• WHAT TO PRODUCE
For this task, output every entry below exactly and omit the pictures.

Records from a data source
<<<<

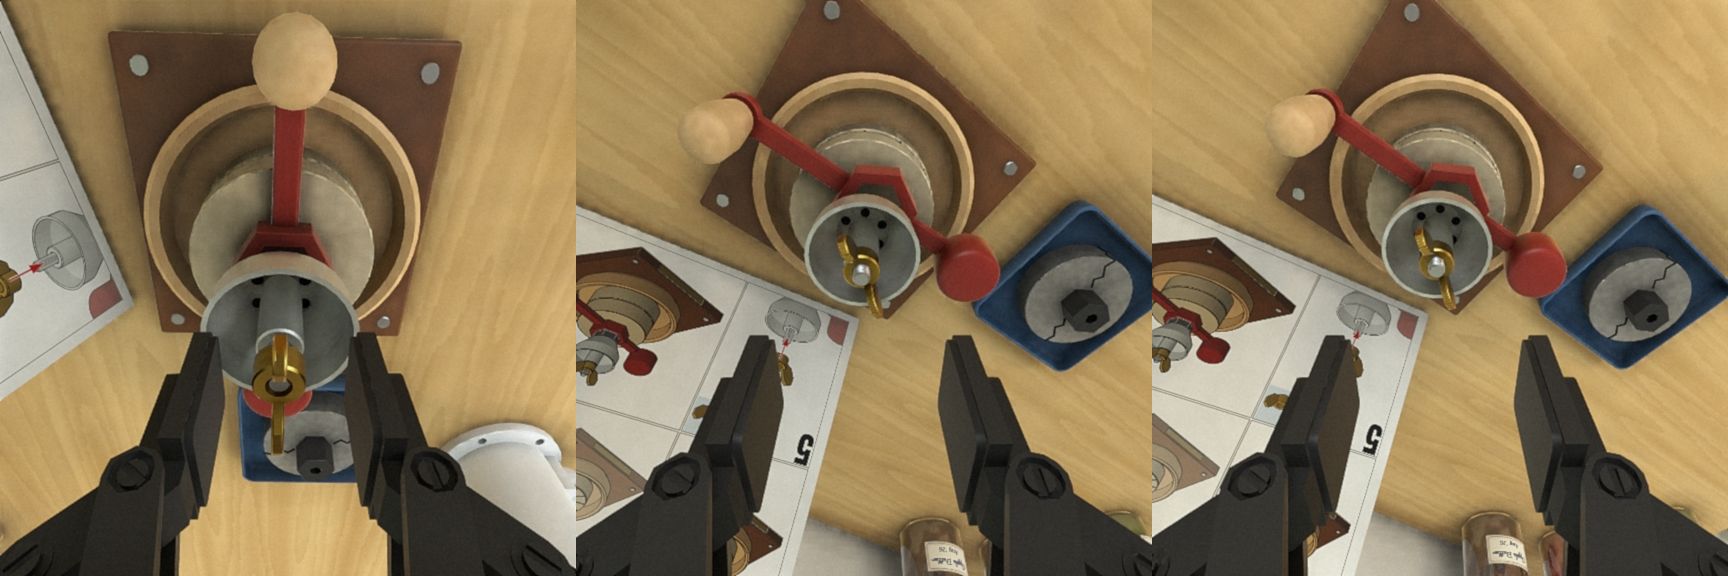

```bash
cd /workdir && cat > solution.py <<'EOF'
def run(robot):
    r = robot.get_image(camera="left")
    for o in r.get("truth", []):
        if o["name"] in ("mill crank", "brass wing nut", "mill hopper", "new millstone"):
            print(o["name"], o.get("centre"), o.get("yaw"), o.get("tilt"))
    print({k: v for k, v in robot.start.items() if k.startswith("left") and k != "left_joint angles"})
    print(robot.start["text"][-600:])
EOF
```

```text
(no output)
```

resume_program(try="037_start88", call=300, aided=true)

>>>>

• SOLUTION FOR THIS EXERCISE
```bash
cd /workdir && cat > solution.py <<'EOF'
def run(robot):
    r = robot.get_image(camera="left")
    for o in r.get("truth", []):
        if o["name"] in ("mill crank", "brass wing nut", "mill hopper", "new millstone"):
            print(o["name"], o.get("centre"), o.get("yaw"), o.get("tilt"))
    print({k: v for k, v in robot.start.items() if k.startswith("left") and k != "left_joint angles"})
    print(robot.start["text"][-600:])
EOF
```

```text
(no output)
```

resume_program(try="037_start88", call=300, aided=true)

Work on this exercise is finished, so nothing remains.